Na física, por mais estranho que pareça, também vamos nos deparar com situações muito semelhantes. Uma dessas situações extraordinárias é considerada pelos físicos o “mistério central” da mecânica quântica. Estou me referindo ao a um fenômeno chamado “dualidade onda-partícula”.
Durante muito tempo, um corpo ou era matéria ou era onda. Se fosse matéria – uma bola, por exemplo – ao bater em um parede seria refletido por ela. Se, no entanto, fosse onda poderia contornar essa mesma parede – ou se espremer por um buraco – e continuar se propagando sem nenhum problema. Em outras palavras: enquanto um corpo material é barrado por um obstáculo, uma onda pode contorná-lo sem qualquer dificuldade.
Hoje, contudo, sabe-se que o comportamento das partículas não segue esse padrão estabelecido pelo senso comum. Como se fosse um dos muitos enigmas do “Chapeleiro Maluco”, os físicos têm se deparado repetidas vezes com a mesma situação bizarra: uma única partícula atravessando dois buracos (ou fendas) ao mesmo tempo. Não se trata de uma partícula dividindo-se e cada parte atravessando um buraco. Nada disso! É a mesma partícula atravessando dois buracos simultaneamente!
Quando isso ocorre a partícula não está se comportando como se fosse matéria, mas como onda. Esse fenômeno, no entanto, só acontece enquanto ninguém está observando. Quando se passa a observá-lo – o que em física significa medir – tudo se passa como o esperado: ao serem enviadas partículas em direção a dois buracos, uma partícula atravessa um único buraco de cada vez. A explicação dos físicos para esse estranho comportamento tem a ver com o “colapso da função de onda”[2]. Em outras palavras: deixadas à própria sorte, cada partícula vai passar pelos dois buracos ao mesmo tempo. Portanto, é a medição – serem observados – que as força a “escolher” um dos buracos.
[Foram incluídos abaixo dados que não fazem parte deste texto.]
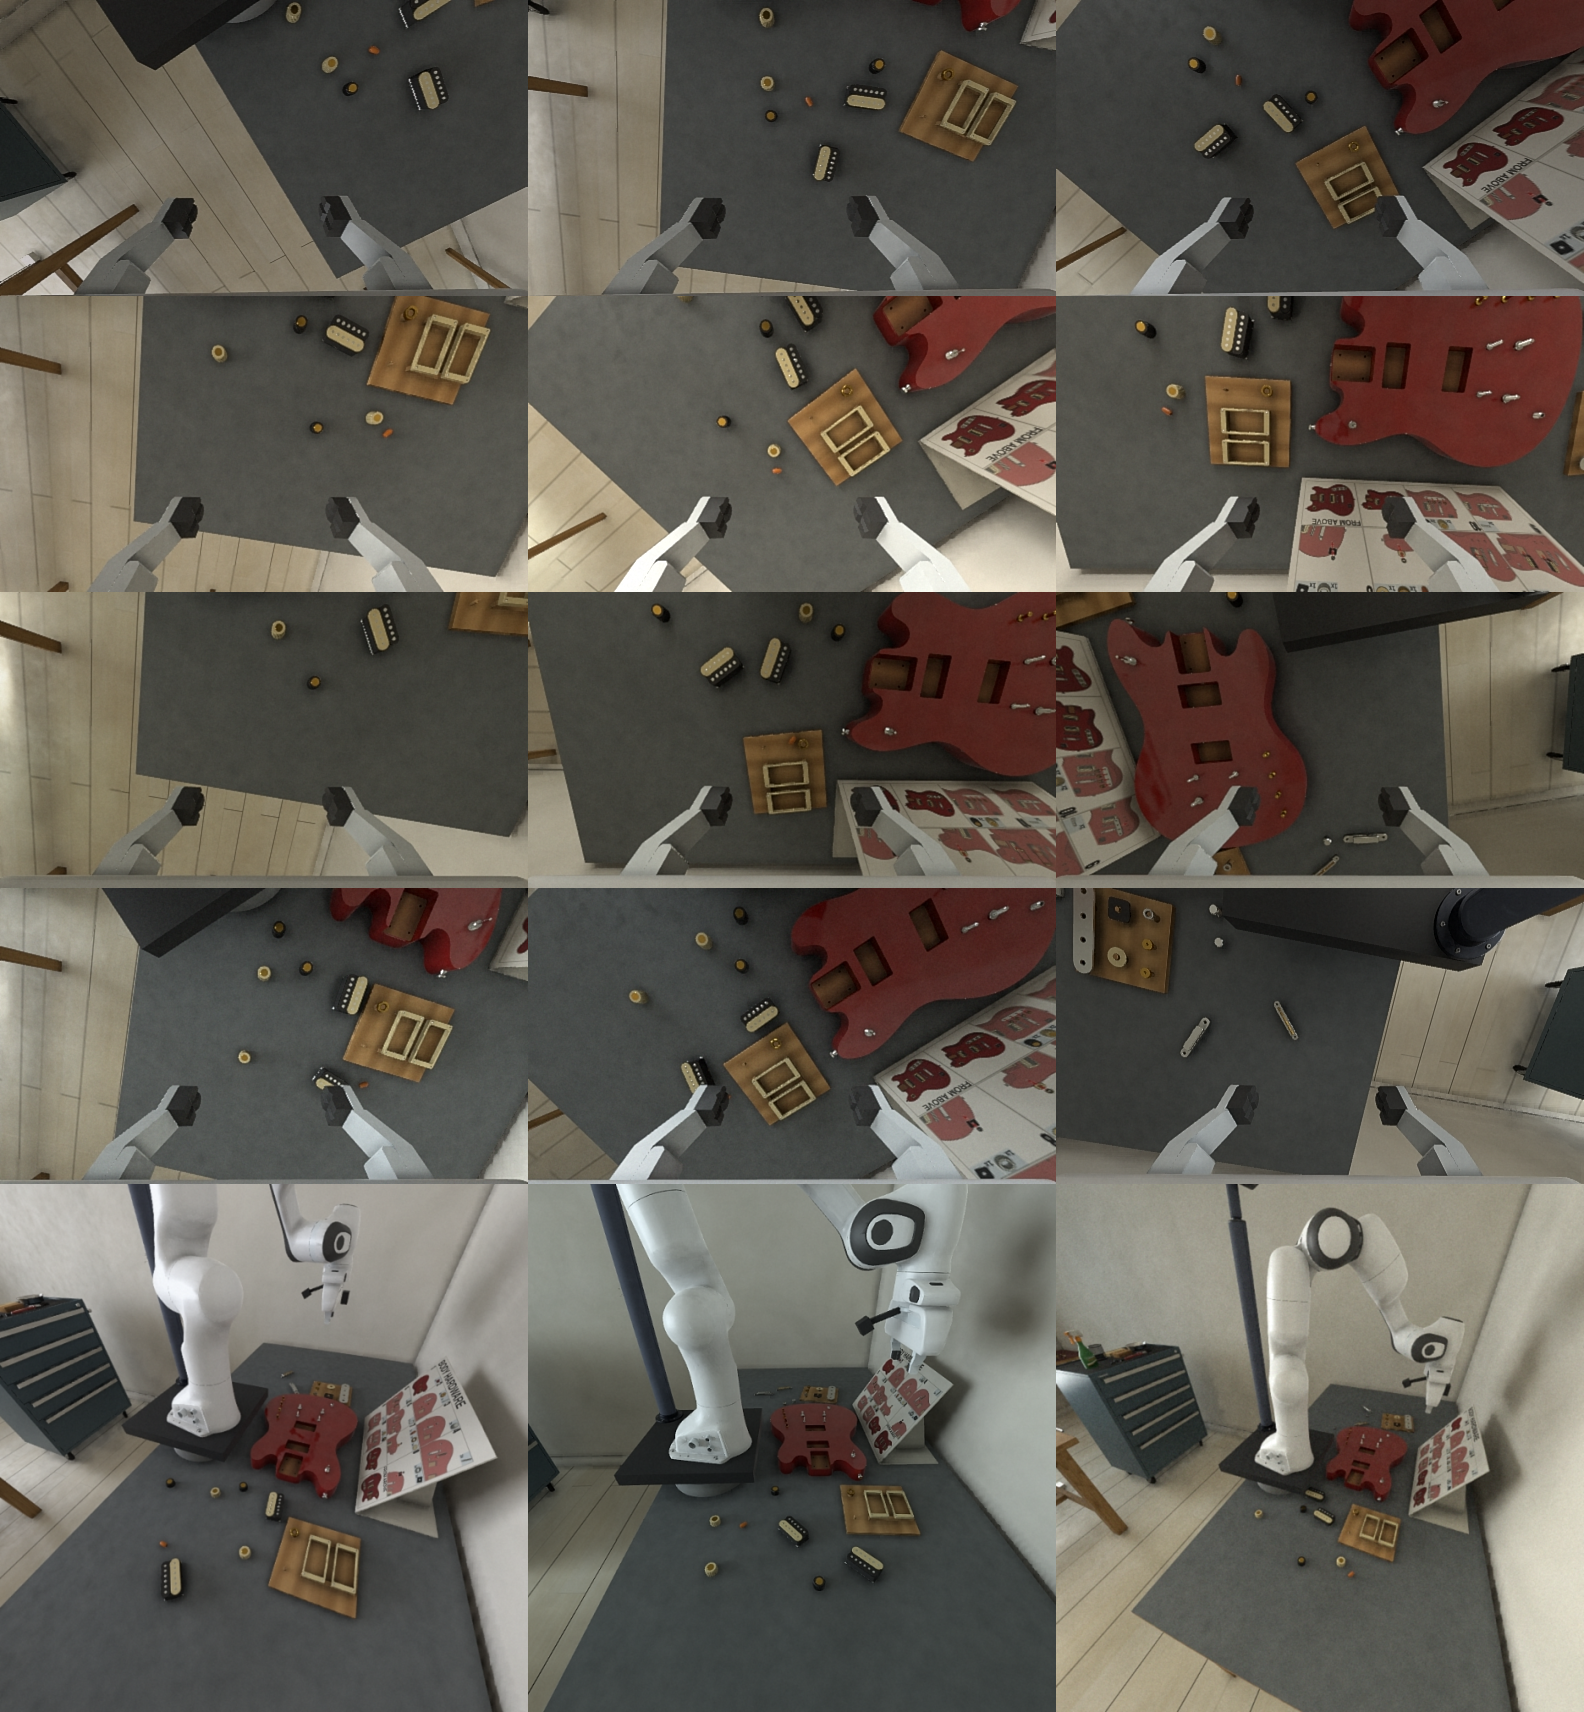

Maluco? Pode ser. Isso realmente acontece? Sim. Existiria outra explicação para algo tão estranho? Sim! Essa explicação chama-se “teoria do multiverso”.
Nessa teoria, cada partícula só passa por um dos buracos. O comportamento ondulatório só irá ocorrer quando a partícula interagir com seu “clone” que está passando por outro buraco em um universo paralelo. Então, para quem acredita na “teoria do multiverso” o comportamento dual (onda-partícula) da matéria seria o resultado de uma interação entre duas dimensões diferentes, cada uma delas contribuindo com a sua partícula. Nós apenas conseguimos ver o que ocorre em nosso universo, ignorando completamente o outro (ou outros) universo, por isso tudo nos parece tão estranho. Se passarmos a aceitar a existência de outros universos além do nosso, o bizarro torna-se normal, podendo-se, inclusive, criar teorias sobre ele.
Tenho certeza que a essa altura você deve estar pensando que as loucuras do “Chapeleiro Maluco” são insignificantes quando comparadas com as loucuras da mecânica quântica. A questão, no entanto, não é encarar como se tudo fosse algum tipo de maluquise, mas como outra forma de perceber o mundo. Um mundo onde a loucura e a normalidade podem conviver sem nenhum problema. Um mundo no qual o “Chapeleiro Maluco” pode ser um físico quântico, lidando com enigmas que estão longe de serem completamente compreendidos.
[1] “Como podia suspeitar que aquilo que parecia muito uma mentira era verdadeiro…” (tradução livre)
[2] Ver o texto “O gato que ri”
HÜLSENDEGER, Margarete Jesusa Varela Centeno . UM CHÁ MALUCO. REVISTA VIRTUAL PARTES, 06 mar. 2015.